From the Principal

YOUTH LEADERSHIP

 

Our College is blest by thousands of youth leaders, those who hold office, accept leadership, aspire to be leaders, and who are leaders at school and in the community.  We consider how fortunate we are that Sehajta Kamboj, Matteo Demarte, Sheriz Moreno and Luca Thomas will assume the leadership roles presently filled by Thomas, Niko, Seth and Jennifer.  A tradition of service by our Year 12 students continues.

 

At our College we strive to have many opportunities for our budding leaders in our community to develop and nurture servant leadership attributes and skills.  Class captaincy, assistants to captains, co-curricular leadership roles, team leaders, lead roles, are just some of the chances Monicans are given to learn and grow as potential societal leaders.

 

Guided by Ms Cheriyan and Mr Antonio, Student Councils undertake various responsibilities and fulfil their duties to a very high level.  These roles include representation of others’ views, contributions to decision making, reviewers, speech makers, front-of-house roles, and leadership in the classroom, on the sporting field, within the orchestra, at community service activities, on councils and boards, external and internal events of a vast variety.

 

All leadership is based on servant leadership at St Monica’s College, and special instruction and counselling are provided at workshops for our youth leaders.  Students’ minds are turned to the model of Jesus washing the feet of His disciples, the suffering servant, Martha at the table, and even to a business model where scholars write about servant leadership as a management tool.

 

Beautiful youth models are before our Monicans each day of the year,  Two exceptional Monican youth are Carlo Acutis (soon to be canonised) and Chiara Badano (already blessed).  Every Monican can talk about these two beautiful, deceased adolescents as servants of God – Carlo through our intervention program and Chiara through our Pastoral lessons.

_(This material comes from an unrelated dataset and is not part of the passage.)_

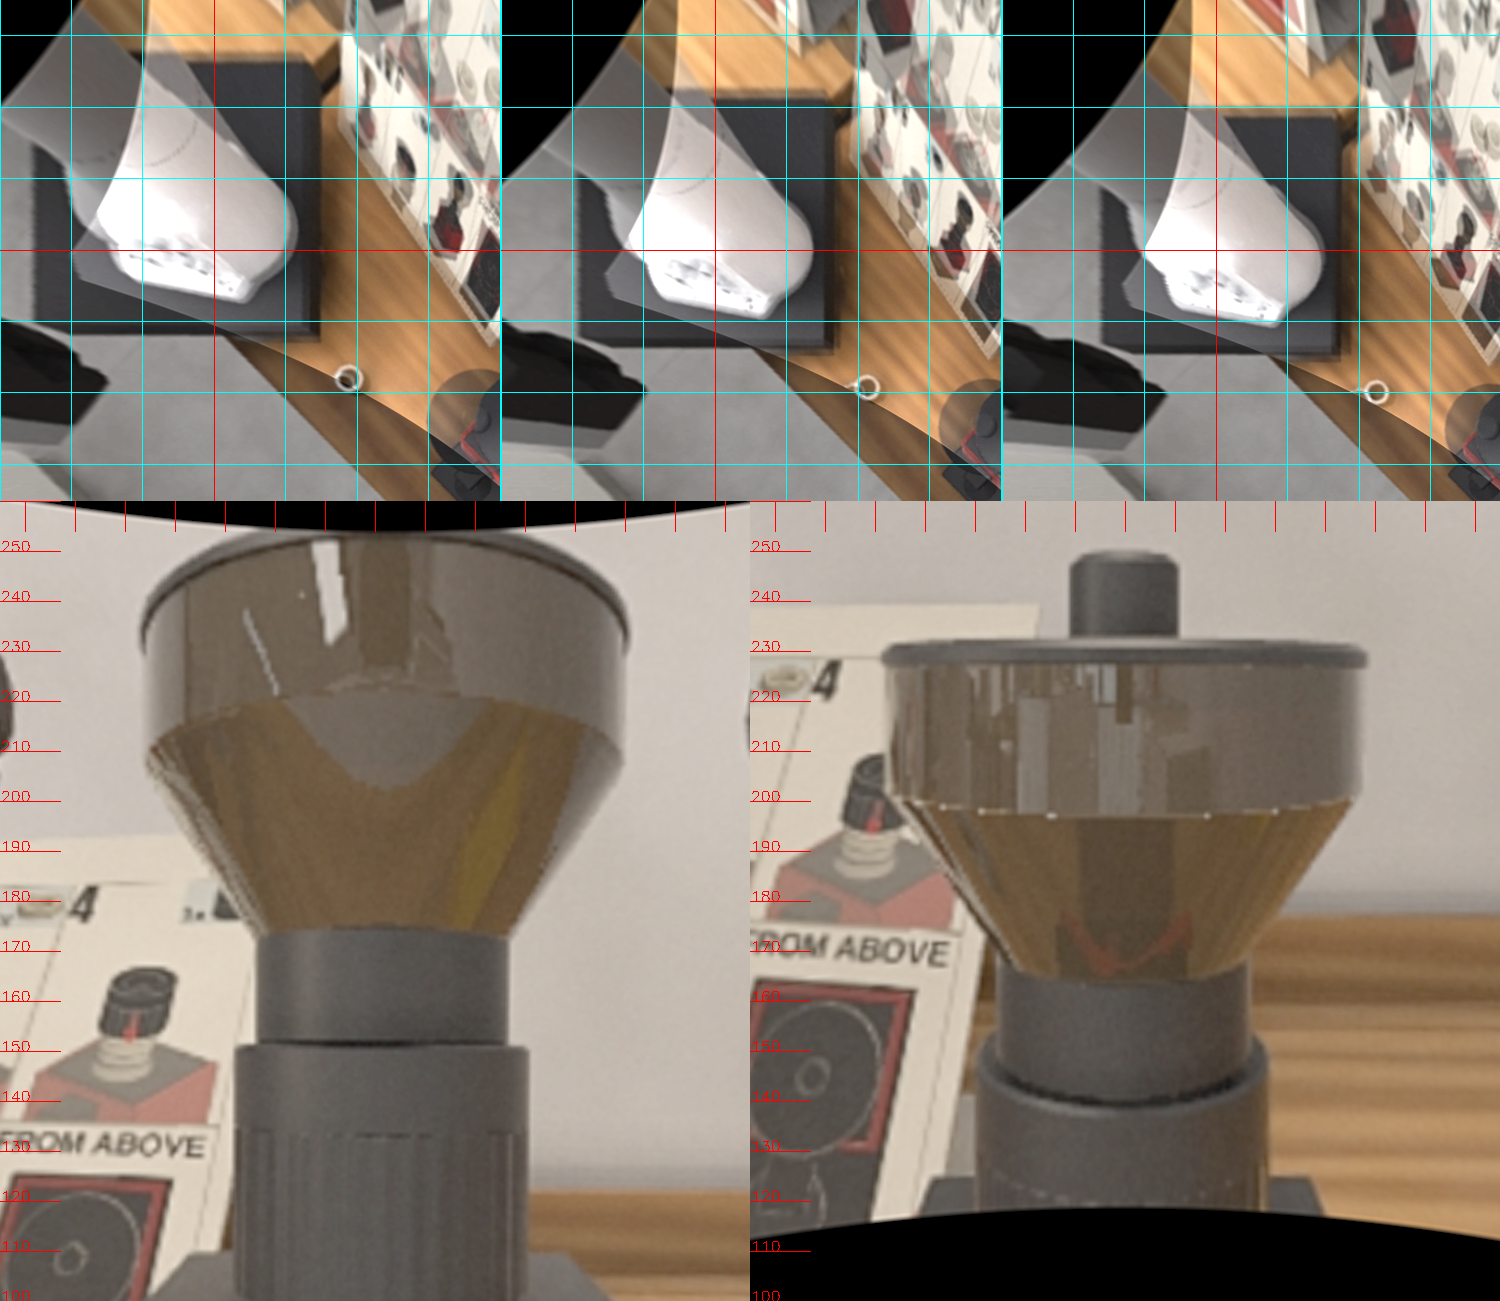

Other youthful saints are discussed and studied in Religious Education classes at various year levels.

 

Preparation for leadership is a major element of a Monican education. Teachers do not presume that all students possess the ability or even willingness to lead.  However, when put into the context of service, the need for our Monican youth to learn to be leaders is of significant importance. Maybe leadership will be offering through a football team, tennis squad, scout group, youth club et al.  Families require leaders too in good and bad times.

 

Let us pray for those wonderful Monicans who assume formal leadership roles for the remainder of 2025 and throughout 2026.  May God give them the wisdom, strength, discernment, courage and will to lead with justice and integrity.  May all Monicans embrace our College motto, ‘Pray and Persevere’ as the foundation of what produces a happy, effective and enlivened leader.